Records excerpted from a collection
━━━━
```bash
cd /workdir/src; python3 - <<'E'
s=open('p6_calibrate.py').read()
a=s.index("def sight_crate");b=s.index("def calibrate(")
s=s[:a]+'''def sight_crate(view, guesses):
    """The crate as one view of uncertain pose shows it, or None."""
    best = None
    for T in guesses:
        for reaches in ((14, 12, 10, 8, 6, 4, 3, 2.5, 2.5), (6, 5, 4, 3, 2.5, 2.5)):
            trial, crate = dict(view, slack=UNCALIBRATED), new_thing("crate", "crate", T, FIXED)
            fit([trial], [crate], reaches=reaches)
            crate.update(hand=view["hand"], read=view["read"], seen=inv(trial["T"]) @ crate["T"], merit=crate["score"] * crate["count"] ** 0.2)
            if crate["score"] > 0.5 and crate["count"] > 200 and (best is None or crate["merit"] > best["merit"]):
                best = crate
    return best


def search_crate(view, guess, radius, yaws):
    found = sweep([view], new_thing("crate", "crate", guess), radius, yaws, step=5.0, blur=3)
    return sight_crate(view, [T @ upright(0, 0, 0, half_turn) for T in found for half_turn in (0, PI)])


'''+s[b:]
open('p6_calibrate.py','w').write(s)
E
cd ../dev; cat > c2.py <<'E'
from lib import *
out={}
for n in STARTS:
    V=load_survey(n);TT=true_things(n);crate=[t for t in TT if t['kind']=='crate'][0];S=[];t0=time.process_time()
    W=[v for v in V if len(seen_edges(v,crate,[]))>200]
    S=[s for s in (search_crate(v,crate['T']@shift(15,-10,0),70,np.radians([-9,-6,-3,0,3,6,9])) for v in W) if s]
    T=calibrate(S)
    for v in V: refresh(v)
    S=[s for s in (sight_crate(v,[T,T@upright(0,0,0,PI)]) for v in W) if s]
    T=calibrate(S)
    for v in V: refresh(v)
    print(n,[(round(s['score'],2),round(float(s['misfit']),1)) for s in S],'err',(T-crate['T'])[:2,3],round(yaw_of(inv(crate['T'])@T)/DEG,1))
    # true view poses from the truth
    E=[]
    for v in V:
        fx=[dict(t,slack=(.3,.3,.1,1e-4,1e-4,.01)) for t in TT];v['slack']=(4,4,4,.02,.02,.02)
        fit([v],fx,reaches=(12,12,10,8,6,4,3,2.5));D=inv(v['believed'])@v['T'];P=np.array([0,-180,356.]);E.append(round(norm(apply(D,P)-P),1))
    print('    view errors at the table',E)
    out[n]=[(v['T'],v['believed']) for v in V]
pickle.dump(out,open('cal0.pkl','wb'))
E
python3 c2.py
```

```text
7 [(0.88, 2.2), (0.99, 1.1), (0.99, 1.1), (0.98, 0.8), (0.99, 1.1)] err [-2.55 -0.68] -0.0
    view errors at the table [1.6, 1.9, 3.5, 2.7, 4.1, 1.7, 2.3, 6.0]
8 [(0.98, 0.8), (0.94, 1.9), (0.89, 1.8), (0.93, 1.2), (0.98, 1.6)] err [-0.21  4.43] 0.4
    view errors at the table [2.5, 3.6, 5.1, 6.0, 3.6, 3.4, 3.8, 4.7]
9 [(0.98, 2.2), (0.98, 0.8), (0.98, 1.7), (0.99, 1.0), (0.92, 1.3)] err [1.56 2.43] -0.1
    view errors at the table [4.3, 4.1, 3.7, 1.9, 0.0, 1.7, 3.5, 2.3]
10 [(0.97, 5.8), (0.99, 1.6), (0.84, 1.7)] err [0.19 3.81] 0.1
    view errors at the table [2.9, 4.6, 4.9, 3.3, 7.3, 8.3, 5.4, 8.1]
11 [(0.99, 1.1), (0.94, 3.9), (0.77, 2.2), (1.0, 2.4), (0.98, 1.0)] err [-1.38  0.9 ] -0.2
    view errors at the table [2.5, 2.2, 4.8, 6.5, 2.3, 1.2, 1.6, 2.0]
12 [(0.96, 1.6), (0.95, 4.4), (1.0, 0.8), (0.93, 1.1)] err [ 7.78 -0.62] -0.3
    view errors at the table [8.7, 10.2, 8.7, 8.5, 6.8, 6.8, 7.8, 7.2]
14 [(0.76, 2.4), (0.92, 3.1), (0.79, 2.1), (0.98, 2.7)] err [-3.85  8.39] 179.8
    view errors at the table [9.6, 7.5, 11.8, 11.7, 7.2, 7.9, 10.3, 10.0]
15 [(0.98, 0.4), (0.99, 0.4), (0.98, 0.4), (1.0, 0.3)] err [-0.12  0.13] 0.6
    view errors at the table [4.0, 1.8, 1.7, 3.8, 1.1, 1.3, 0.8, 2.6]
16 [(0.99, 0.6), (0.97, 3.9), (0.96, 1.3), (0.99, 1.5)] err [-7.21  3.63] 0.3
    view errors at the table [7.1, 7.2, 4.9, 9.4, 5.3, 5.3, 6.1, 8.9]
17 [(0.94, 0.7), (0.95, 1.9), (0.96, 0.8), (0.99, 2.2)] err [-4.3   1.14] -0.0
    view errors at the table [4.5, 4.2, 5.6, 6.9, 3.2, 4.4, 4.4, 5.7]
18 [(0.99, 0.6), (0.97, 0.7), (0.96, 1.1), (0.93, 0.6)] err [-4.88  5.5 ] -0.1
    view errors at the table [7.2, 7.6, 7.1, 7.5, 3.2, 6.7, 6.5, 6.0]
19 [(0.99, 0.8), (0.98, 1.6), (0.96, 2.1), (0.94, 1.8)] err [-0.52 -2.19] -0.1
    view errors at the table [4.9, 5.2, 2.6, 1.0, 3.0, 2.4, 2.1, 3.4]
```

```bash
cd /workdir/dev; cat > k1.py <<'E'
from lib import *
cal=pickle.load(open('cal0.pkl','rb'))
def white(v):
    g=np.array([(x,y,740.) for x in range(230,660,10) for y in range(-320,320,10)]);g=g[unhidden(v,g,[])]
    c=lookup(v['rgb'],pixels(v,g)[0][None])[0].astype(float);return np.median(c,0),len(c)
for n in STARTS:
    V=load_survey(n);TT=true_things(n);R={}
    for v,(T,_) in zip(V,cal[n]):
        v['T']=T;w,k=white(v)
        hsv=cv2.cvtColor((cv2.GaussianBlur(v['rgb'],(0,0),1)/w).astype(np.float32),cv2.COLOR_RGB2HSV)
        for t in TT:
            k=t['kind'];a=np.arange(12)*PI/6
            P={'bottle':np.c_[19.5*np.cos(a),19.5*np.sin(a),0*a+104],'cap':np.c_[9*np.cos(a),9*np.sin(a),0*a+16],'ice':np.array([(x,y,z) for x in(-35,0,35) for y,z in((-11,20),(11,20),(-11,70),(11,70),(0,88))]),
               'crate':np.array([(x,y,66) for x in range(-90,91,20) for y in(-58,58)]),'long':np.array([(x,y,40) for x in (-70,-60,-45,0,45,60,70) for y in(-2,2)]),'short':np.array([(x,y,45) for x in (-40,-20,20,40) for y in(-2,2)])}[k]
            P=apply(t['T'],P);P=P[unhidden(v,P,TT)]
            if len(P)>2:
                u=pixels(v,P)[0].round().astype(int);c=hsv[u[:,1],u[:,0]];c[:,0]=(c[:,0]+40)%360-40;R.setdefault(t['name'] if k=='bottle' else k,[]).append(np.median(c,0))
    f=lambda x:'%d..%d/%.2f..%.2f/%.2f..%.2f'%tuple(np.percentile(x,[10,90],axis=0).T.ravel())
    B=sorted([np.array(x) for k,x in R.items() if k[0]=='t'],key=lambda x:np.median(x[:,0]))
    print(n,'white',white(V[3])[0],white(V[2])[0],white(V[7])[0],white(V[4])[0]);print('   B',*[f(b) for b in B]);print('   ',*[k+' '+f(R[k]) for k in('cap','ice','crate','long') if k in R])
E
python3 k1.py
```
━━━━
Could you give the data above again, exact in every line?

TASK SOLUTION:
```bash
cd /workdir/src; python3 - <<'E'
s=open('p6_calibrate.py').read()
a=s.index("def sight_crate");b=s.index("def calibrate(")
s=s[:a]+'''def sight_crate(view, guesses):
    """The crate as one view of uncertain pose shows it, or None."""
    best = None
    for T in guesses:
        for reaches in ((14, 12, 10, 8, 6, 4, 3, 2.5, 2.5), (6, 5, 4, 3, 2.5, 2.5)):
            trial, crate = dict(view, slack=UNCALIBRATED), new_thing("crate", "crate", T, FIXED)
            fit([trial], [crate], reaches=reaches)
            crate.update(hand=view["hand"], read=view["read"], seen=inv(trial["T"]) @ crate["T"], merit=crate["score"] * crate["count"] ** 0.2)
            if crate["score"] > 0.5 and crate["count"] > 200 and (best is None or crate["merit"] > best["merit"]):
                best = crate
    return best


def search_crate(view, guess, radius, yaws):
    found = sweep([view], new_thing("crate", "crate", guess), radius, yaws, step=5.0, blur=3)
    return sight_crate(view, [T @ upright(0, 0, 0, half_turn) for T in found for half_turn in (0, PI)])


'''+s[b:]
open('p6_calibrate.py','w').write(s)
E
cd ../dev; cat > c2.py <<'E'
from lib import *
out={}
for n in STARTS:
    V=load_survey(n);TT=true_things(n);crate=[t for t in TT if t['kind']=='crate'][0];S=[];t0=time.process_time()
    W=[v for v in V if len(seen_edges(v,crate,[]))>200]
    S=[s for s in (search_crate(v,crate['T']@shift(15,-10,0),70,np.radians([-9,-6,-3,0,3,6,9])) for v in W) if s]
    T=calibrate(S)
    for v in V: refresh(v)
    S=[s for s in (sight_crate(v,[T,T@upright(0,0,0,PI)]) for v in W) if s]
    T=calibrate(S)
    for v in V: refresh(v)
    print(n,[(round(s['score'],2),round(float(s['misfit']),1)) for s in S],'err',(T-crate['T'])[:2,3],round(yaw_of(inv(crate['T'])@T)/DEG,1))
    # true view poses from the truth
    E=[]
    for v in V:
        fx=[dict(t,slack=(.3,.3,.1,1e-4,1e-4,.01)) for t in TT];v['slack']=(4,4,4,.02,.02,.02)
        fit([v],fx,reaches=(12,12,10,8,6,4,3,2.5));D=inv(v['believed'])@v['T'];P=np.array([0,-180,356.]);E.append(round(norm(apply(D,P)-P),1))
    print('    view errors at the table',E)
    out[n]=[(v['T'],v['believed']) for v in V]
pickle.dump(out,open('cal0.pkl','wb'))
E
python3 c2.py
```

```text
7 [(0.88, 2.2), (0.99, 1.1), (0.99, 1.1), (0.98, 0.8), (0.99, 1.1)] err [-2.55 -0.68] -0.0
    view errors at the table [1.6, 1.9, 3.5, 2.7, 4.1, 1.7, 2.3, 6.0]
8 [(0.98, 0.8), (0.94, 1.9), (0.89, 1.8), (0.93, 1.2), (0.98, 1.6)] err [-0.21  4.43] 0.4
    view errors at the table [2.5, 3.6, 5.1, 6.0, 3.6, 3.4, 3.8, 4.7]
9 [(0.98, 2.2), (0.98, 0.8), (0.98, 1.7), (0.99, 1.0), (0.92, 1.3)] err [1.56 2.43] -0.1
    view errors at the table [4.3, 4.1, 3.7, 1.9, 0.0, 1.7, 3.5, 2.3]
10 [(0.97, 5.8), (0.99, 1.6), (0.84, 1.7)] err [0.19 3.81] 0.1
    view errors at the table [2.9, 4.6, 4.9, 3.3, 7.3, 8.3, 5.4, 8.1]
11 [(0.99, 1.1), (0.94, 3.9), (0.77, 2.2), (1.0, 2.4), (0.98, 1.0)] err [-1.38  0.9 ] -0.2
    view errors at the table [2.5, 2.2, 4.8, 6.5, 2.3, 1.2, 1.6, 2.0]
12 [(0.96, 1.6), (0.95, 4.4), (1.0, 0.8), (0.93, 1.1)] err [ 7.78 -0.62] -0.3
    view errors at the table [8.7, 10.2, 8.7, 8.5, 6.8, 6.8, 7.8, 7.2]
14 [(0.76, 2.4), (0.92, 3.1), (0.79, 2.1), (0.98, 2.7)] err [-3.85  8.39] 179.8
    view errors at the table [9.6, 7.5, 11.8, 11.7, 7.2, 7.9, 10.3, 10.0]
15 [(0.98, 0.4), (0.99, 0.4), (0.98, 0.4), (1.0, 0.3)] err [-0.12  0.13] 0.6
    view errors at the table [4.0, 1.8, 1.7, 3.8, 1.1, 1.3, 0.8, 2.6]
16 [(0.99, 0.6), (0.97, 3.9), (0.96, 1.3), (0.99, 1.5)] err [-7.21  3.63] 0.3
    view errors at the table [7.1, 7.2, 4.9, 9.4, 5.3, 5.3, 6.1, 8.9]
17 [(0.94, 0.7), (0.95, 1.9), (0.96, 0.8), (0.99, 2.2)] err [-4.3   1.14] -0.0
    view errors at the table [4.5, 4.2, 5.6, 6.9, 3.2, 4.4, 4.4, 5.7]
18 [(0.99, 0.6), (0.97, 0.7), (0.96, 1.1), (0.93, 0.6)] err [-4.88  5.5 ] -0.1
    view errors at the table [7.2, 7.6, 7.1, 7.5, 3.2, 6.7, 6.5, 6.0]
19 [(0.99, 0.8), (0.98, 1.6), (0.96, 2.1), (0.94, 1.8)] err [-0.52 -2.19] -0.1
    view errors at the table [4.9, 5.2, 2.6, 1.0, 3.0, 2.4, 2.1, 3.4]
```

```bash
cd /workdir/dev; cat > k1.py <<'E'
from lib import *
cal=pickle.load(open('cal0.pkl','rb'))
def white(v):
    g=np.array([(x,y,740.) for x in range(230,660,10) for y in range(-320,320,10)]);g=g[unhidden(v,g,[])]
    c=lookup(v['rgb'],pixels(v,g)[0][None])[0].astype(float);return np.median(c,0),len(c)
for n in STARTS:
    V=load_survey(n);TT=true_things(n);R={}
    for v,(T,_) in zip(V,cal[n]):
        v['T']=T;w,k=white(v)
        hsv=cv2.cvtColor((cv2.GaussianBlur(v['rgb'],(0,0),1)/w).astype(np.float32),cv2.COLOR_RGB2HSV)
        for t in TT:
            k=t['kind'];a=np.arange(12)*PI/6
            P={'bottle':np.c_[19.5*np.cos(a),19.5*np.sin(a),0*a+104],'cap':np.c_[9*np.cos(a),9*np.sin(a),0*a+16],'ice':np.array([(x,y,z) for x in(-35,0,35) for y,z in((-11,20),(11,20),(-11,70),(11,70),(0,88))]),
               'crate':np.array([(x,y,66) for x in range(-90,91,20) for y in(-58,58)]),'long':np.array([(x,y,40) for x in (-70,-60,-45,0,45,60,70) for y in(-2,2)]),'short':np.array([(x,y,45) for x in (-40,-20,20,40) for y in(-2,2)])}[k]
            P=apply(t['T'],P);P=P[unhidden(v,P,TT)]
            if len(P)>2:
                u=pixels(v,P)[0].round().astype(int);c=hsv[u[:,1],u[:,0]];c[:,0]=(c[:,0]+40)%360-40;R.setdefault(t['name'] if k=='bottle' else k,[]).append(np.median(c,0))
    f=lambda x:'%d..%d/%.2f..%.2f/%.2f..%.2f'%tuple(np.percentile(x,[10,90],axis=0).T.ravel())
    B=sorted([np.array(x) for k,x in R.items() if k[0]=='t'],key=lambda x:np.median(x[:,0]))
    print(n,'white',white(V[3])[0],white(V[2])[0],white(V[7])[0],white(V[4])[0]);print('   B',*[f(b) for b in B]);print('   ',*[k+' '+f(R[k]) for k in('cap','ice','crate','long') if k in R])
E
python3 k1.py
```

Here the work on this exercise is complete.